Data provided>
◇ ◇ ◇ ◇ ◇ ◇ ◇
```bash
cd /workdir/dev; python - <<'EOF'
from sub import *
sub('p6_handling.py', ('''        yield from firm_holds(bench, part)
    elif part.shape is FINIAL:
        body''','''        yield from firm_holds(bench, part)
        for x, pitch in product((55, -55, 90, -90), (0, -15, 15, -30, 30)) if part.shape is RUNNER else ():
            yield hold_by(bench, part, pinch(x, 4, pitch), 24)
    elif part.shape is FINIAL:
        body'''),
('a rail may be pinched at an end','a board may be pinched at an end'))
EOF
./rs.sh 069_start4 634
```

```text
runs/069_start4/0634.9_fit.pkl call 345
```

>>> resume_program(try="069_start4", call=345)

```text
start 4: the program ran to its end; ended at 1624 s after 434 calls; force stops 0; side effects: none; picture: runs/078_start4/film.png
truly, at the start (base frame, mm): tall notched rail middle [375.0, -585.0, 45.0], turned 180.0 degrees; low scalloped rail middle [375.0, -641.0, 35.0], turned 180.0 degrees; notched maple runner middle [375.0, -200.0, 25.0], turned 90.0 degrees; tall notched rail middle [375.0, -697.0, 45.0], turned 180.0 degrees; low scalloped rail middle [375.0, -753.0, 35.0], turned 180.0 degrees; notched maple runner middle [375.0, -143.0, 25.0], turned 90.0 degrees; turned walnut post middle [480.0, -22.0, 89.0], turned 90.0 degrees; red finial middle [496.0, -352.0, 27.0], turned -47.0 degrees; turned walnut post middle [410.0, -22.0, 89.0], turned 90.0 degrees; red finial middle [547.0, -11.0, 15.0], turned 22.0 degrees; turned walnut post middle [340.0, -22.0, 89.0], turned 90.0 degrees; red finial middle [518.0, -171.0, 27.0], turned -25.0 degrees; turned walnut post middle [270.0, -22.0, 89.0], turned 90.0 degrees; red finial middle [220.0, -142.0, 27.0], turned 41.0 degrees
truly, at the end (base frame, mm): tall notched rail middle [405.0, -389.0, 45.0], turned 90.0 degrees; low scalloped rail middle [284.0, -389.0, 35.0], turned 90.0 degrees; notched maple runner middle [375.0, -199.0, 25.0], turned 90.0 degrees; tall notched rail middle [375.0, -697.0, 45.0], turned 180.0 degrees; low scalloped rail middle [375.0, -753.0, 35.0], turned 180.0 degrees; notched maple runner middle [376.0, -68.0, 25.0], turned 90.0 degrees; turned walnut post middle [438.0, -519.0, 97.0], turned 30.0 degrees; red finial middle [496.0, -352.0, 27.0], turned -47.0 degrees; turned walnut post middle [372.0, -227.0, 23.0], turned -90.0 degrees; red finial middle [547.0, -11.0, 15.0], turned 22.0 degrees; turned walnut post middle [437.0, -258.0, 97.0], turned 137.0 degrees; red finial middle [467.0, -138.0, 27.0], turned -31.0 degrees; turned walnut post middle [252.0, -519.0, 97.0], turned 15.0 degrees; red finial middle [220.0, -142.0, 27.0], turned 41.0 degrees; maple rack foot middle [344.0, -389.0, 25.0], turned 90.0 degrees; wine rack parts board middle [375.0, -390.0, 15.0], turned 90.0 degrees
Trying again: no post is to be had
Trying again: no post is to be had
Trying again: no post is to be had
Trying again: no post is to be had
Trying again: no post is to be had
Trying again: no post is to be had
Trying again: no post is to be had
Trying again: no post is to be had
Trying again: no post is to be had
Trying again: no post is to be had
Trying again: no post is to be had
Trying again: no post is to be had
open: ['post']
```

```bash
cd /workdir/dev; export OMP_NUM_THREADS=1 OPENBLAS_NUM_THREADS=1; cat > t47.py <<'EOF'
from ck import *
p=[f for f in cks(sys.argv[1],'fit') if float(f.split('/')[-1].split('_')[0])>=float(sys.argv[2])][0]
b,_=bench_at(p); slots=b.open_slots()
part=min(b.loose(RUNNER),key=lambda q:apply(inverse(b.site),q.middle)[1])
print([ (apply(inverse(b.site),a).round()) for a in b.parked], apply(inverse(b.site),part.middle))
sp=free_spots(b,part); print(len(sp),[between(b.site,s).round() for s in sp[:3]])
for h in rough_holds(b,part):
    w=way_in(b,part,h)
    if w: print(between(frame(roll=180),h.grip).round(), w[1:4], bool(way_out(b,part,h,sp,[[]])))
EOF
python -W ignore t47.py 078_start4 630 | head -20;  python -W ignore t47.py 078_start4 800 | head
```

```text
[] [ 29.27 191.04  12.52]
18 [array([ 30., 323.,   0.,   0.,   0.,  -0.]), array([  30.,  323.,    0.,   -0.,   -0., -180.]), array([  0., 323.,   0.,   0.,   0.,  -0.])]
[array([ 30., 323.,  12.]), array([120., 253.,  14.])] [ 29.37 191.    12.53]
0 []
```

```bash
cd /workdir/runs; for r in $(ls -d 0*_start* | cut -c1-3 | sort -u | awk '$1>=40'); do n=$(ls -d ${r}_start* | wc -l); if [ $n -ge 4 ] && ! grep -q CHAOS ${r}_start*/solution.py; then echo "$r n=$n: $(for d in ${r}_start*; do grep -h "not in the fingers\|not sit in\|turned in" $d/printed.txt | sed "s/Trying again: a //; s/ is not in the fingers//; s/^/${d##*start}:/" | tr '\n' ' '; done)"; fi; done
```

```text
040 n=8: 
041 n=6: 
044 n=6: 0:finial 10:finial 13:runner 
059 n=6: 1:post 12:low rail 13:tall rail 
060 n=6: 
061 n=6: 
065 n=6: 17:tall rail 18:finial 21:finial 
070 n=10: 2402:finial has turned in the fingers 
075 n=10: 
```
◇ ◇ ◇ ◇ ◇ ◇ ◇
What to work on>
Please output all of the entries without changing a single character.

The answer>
```bash
cd /workdir/dev; python - <<'EOF'
from sub import *
sub('p6_handling.py', ('''        yield from firm_holds(bench, part)
    elif part.shape is FINIAL:
        body''','''        yield from firm_holds(bench, part)
        for x, pitch in product((55, -55, 90, -90), (0, -15, 15, -30, 30)) if part.shape is RUNNER else ():
            yield hold_by(bench, part, pinch(x, 4, pitch), 24)
    elif part.shape is FINIAL:
        body'''),
('a rail may be pinched at an end','a board may be pinched at an end'))
EOF
./rs.sh 069_start4 634
```

```text
runs/069_start4/0634.9_fit.pkl call 345
```

>>> resume_program(try="069_start4", call=345)

```text
start 4: the program ran to its end; ended at 1624 s after 434 calls; force stops 0; side effects: none; picture: runs/078_start4/film.png
truly, at the start (base frame, mm): tall notched rail middle [375.0, -585.0, 45.0], turned 180.0 degrees; low scalloped rail middle [375.0, -641.0, 35.0], turned 180.0 degrees; notched maple runner middle [375.0, -200.0, 25.0], turned 90.0 degrees; tall notched rail middle [375.0, -697.0, 45.0], turned 180.0 degrees; low scalloped rail middle [375.0, -753.0, 35.0], turned 180.0 degrees; notched maple runner middle [375.0, -143.0, 25.0], turned 90.0 degrees; turned walnut post middle [480.0, -22.0, 89.0], turned 90.0 degrees; red finial middle [496.0, -352.0, 27.0], turned -47.0 degrees; turned walnut post middle [410.0, -22.0, 89.0], turned 90.0 degrees; red finial middle [547.0, -11.0, 15.0], turned 22.0 degrees; turned walnut post middle [340.0, -22.0, 89.0], turned 90.0 degrees; red finial middle [518.0, -171.0, 27.0], turned -25.0 degrees; turned walnut post middle [270.0, -22.0, 89.0], turned 90.0 degrees; red finial middle [220.0, -142.0, 27.0], turned 41.0 degrees
truly, at the end (base frame, mm): tall notched rail middle [405.0, -389.0, 45.0], turned 90.0 degrees; low scalloped rail middle [284.0, -389.0, 35.0], turned 90.0 degrees; notched maple runner middle [375.0, -199.0, 25.0], turned 90.0 degrees; tall notched rail middle [375.0, -697.0, 45.0], turned 180.0 degrees; low scalloped rail middle [375.0, -753.0, 35.0], turned 180.0 degrees; notched maple runner middle [376.0, -68.0, 25.0], turned 90.0 degrees; turned walnut post middle [438.0, -519.0, 97.0], turned 30.0 degrees; red finial middle [496.0, -352.0, 27.0], turned -47.0 degrees; turned walnut post middle [372.0, -227.0, 23.0], turned -90.0 degrees; red finial middle [547.0, -11.0, 15.0], turned 22.0 degrees; turned walnut post middle [437.0, -258.0, 97.0], turned 137.0 degrees; red finial middle [467.0, -138.0, 27.0], turned -31.0 degrees; turned walnut post middle [252.0, -519.0, 97.0], turned 15.0 degrees; red finial middle [220.0, -142.0, 27.0], turned 41.0 degrees; maple rack foot middle [344.0, -389.0, 25.0], turned 90.0 degrees; wine rack parts board middle [375.0, -390.0, 15.0], turned 90.0 degrees
Trying again: no post is to be had
Trying again: no post is to be had
Trying again: no post is to be had
Trying again: no post is to be had
Trying again: no post is to be had
Trying again: no post is to be had
Trying again: no post is to be had
Trying again: no post is to be had
Trying again: no post is to be had
Trying again: no post is to be had
Trying again: no post is to be had
Trying again: no post is to be had
open: ['post']
```

```bash
cd /workdir/dev; export OMP_NUM_THREADS=1 OPENBLAS_NUM_THREADS=1; cat > t47.py <<'EOF'
from ck import *
p=[f for f in cks(sys.argv[1],'fit') if float(f.split('/')[-1].split('_')[0])>=float(sys.argv[2])][0]
b,_=bench_at(p); slots=b.open_slots()
part=min(b.loose(RUNNER),key=lambda q:apply(inverse(b.site),q.middle)[1])
print([ (apply(inverse(b.site),a).round()) for a in b.parked], apply(inverse(b.site),part.middle))
sp=free_spots(b,part); print(len(sp),[between(b.site,s).round() for s in sp[:3]])
for h in rough_holds(b,part):
    w=way_in(b,part,h)
    if w: print(between(frame(roll=180),h.grip).round(), w[1:4], bool(way_out(b,part,h,sp,[[]])))
EOF
python -W ignore t47.py 078_start4 630 | head -20;  python -W ignore t47.py 078_start4 800 | head
```

```text
[] [ 29.27 191.04  12.52]
18 [array([ 30., 323.,   0.,   0.,   0.,  -0.]), array([  30.,  323.,    0.,   -0.,   -0., -180.]), array([  0., 323.,   0.,   0.,   0.,  -0.])]
[array([ 30., 323.,  12.]), array([120., 253.,  14.])] [ 29.37 191.    12.53]
0 []
```

```bash
cd /workdir/runs; for r in $(ls -d 0*_start* | cut -c1-3 | sort -u | awk '$1>=40'); do n=$(ls -d ${r}_start* | wc -l); if [ $n -ge 4 ] && ! grep -q CHAOS ${r}_start*/solution.py; then echo "$r n=$n: $(for d in ${r}_start*; do grep -h "not in the fingers\|not sit in\|turned in" $d/printed.txt | sed "s/Trying again: a //; s/ is not in the fingers//; s/^/${d##*start}:/" | tr '\n' ' '; done)"; fi; done
```

```text
040 n=8: 
041 n=6: 
044 n=6: 0:finial 10:finial 13:runner 
059 n=6: 1:post 12:low rail 13:tall rail 
060 n=6: 
061 n=6: 
065 n=6: 17:tall rail 18:finial 21:finial 
070 n=10: 2402:finial has turned in the fingers 
075 n=10: 
```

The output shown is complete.